Can somebody clue me into the scientific basis behind this? Why is fresh local corn on the cob better than the same amount of corn that’s been canned from another state? Does the nutritional value of it change when in a can, and what’s the time dependency of that? Again, looking for scientific papers, not a blog or website that just says it’s better as I’ve googled plenty of those…

Some good primer videos on nutrition (though they aren’t super cycling specific)

Generally speaking local food was ‘vine ripened’. That is to say - it didn’t need to be harvested long before it was ripe and then shipped halfway around the world.

The biggest difference this will make is in taste if you’re looking at fresh produce. For instance, in the north eastern US, strawberries in early summer are cheap and delicious because they are grown within driving distance of your grocery store. In the fall or winter strawberries are more expensive and don’t taste quite so good since they’re coming from (usually anyway) somewhere in the southern hemisphere

This is also why we see peaches in abundance in July/August but they typically aren’t even sold the rest of the year because they can’t be picked and shipped.
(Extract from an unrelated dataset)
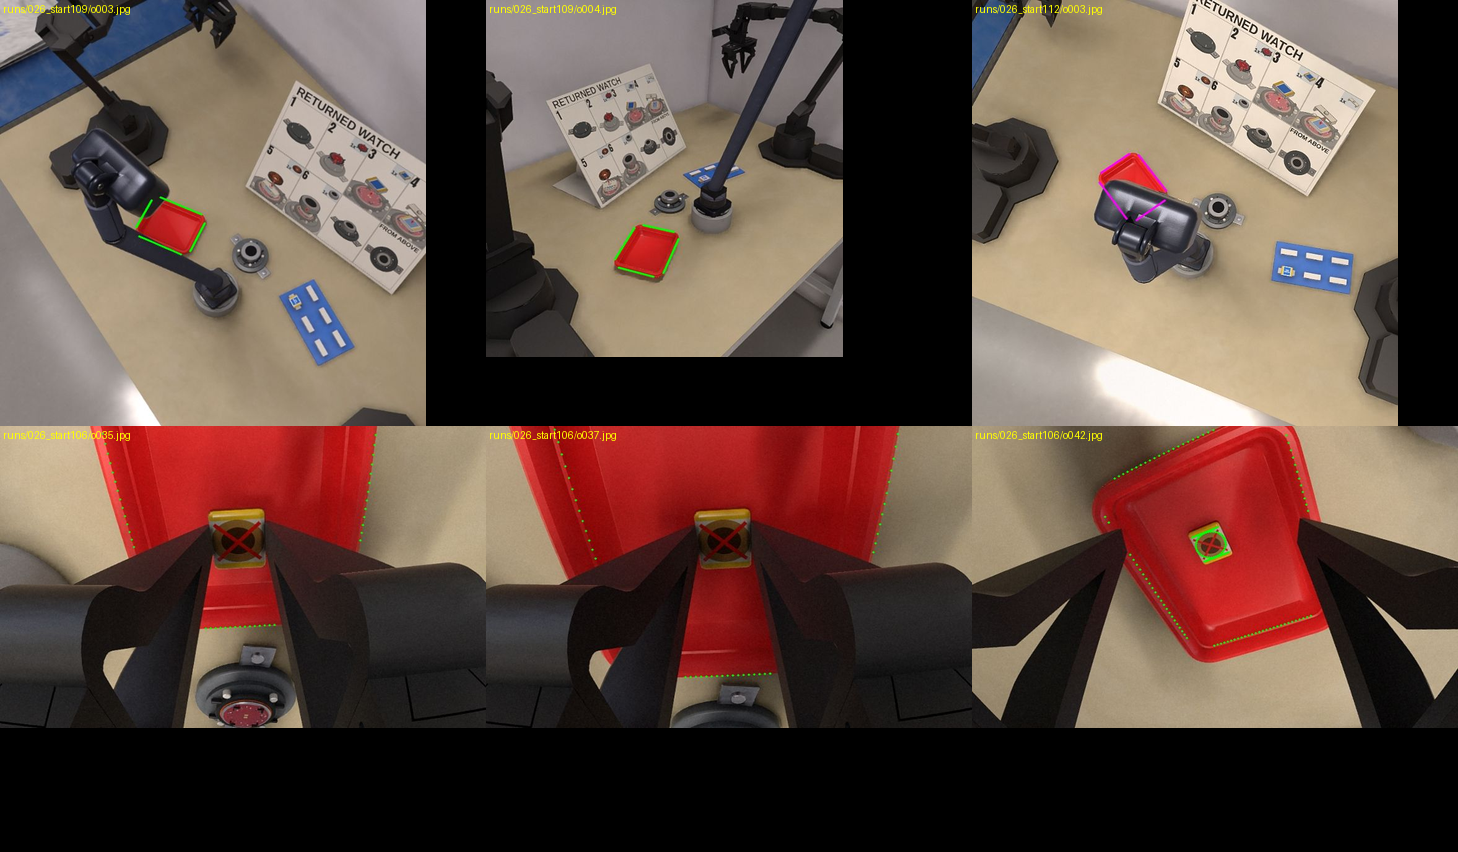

As for specific health differences between these two approaches - I’m not sure. I stick to local or regional things when possible, and where there’s the biggest bang for your flavor buck. Bananas are available year round for me but are never local, and honestly I can’t tell the difference between in and out of season. Other things it is more important - blueberries for instance I buy in large quantities all summer (they are cheaper and taste better) but I don’t touch them in the fall or winter. Same for tomatoes - I love a fresh local tomato and will eat tomatoes like an apple at this time of year but the ones we get in the winter that are white inside aren’t edible in my opinion.

1 Like

I don’t think there is a scientific papers on that as you wouldn’t compare apples to apples.
I think the rationale is that in theory there shouldn’t be a difference, but in practice when the corn is getting put in the can, it’s not only the corn - it’s being added a ton of other products, not very healthy.

Another example (not perfect though) may be orange juice - while oranges are very good and healthy, orange juice is much easier to ‘overdose’ to the point it becomes unhealthy. In theory orange and orange juice is almost the same, yet it’s not.

Also, a data point N=1 - here is my weight from the last 2 years:

  • black lines - periods when I eat everything, including processed food and quite a lot of alcohol. Overall I eat a lot of veggies, but also some processed food and certainly a lot of sugars / candies too and snacks to go with alcohol

  • red line - Ironman training - where I trained around 10-15 hours per week

Observation:

  • you can see that my weight correlates very little with my training regime
  • beginning 2018, I eat very well - only stuff cooked by myself. I didn’t follow the ‘Endurance Diet’ per se, as I didn’t knew the book at the time, but it matches very well how I eat
  • notice the period towards the end of Ironman preparations - same thing - to drop before the race, I started to eat clean again - only home made food
  • after the Ironman - the last black line. Well, I deserve a little break :slight_smile:

Anyway, it’s just N=1 (well, N=2, as it’s the same for my partner), but for me it’s just that simple - I eat what I prepare myself => weight going down drastically. I eat processed food (+ alcohol) => weight going up and it’s completely independent of how much I train.

I’ve been HFLC for many years and with the workouts on TR there’s no way i could complete on KETO. I can pretty much complete any workout fasted. As Chad states in his workout commentary plan out your post ride nutrition. add back the carbs you’ve depleted with quality food-based carbs, not sweetened drinks.

you could do that, and just start eating more carbs 24h before your intense sessions. Your glycogen stores wont fully recover but it should be enough for a turbo session.

Let us know how it goes! Congrats on the weight loss, that’s AWESOME!!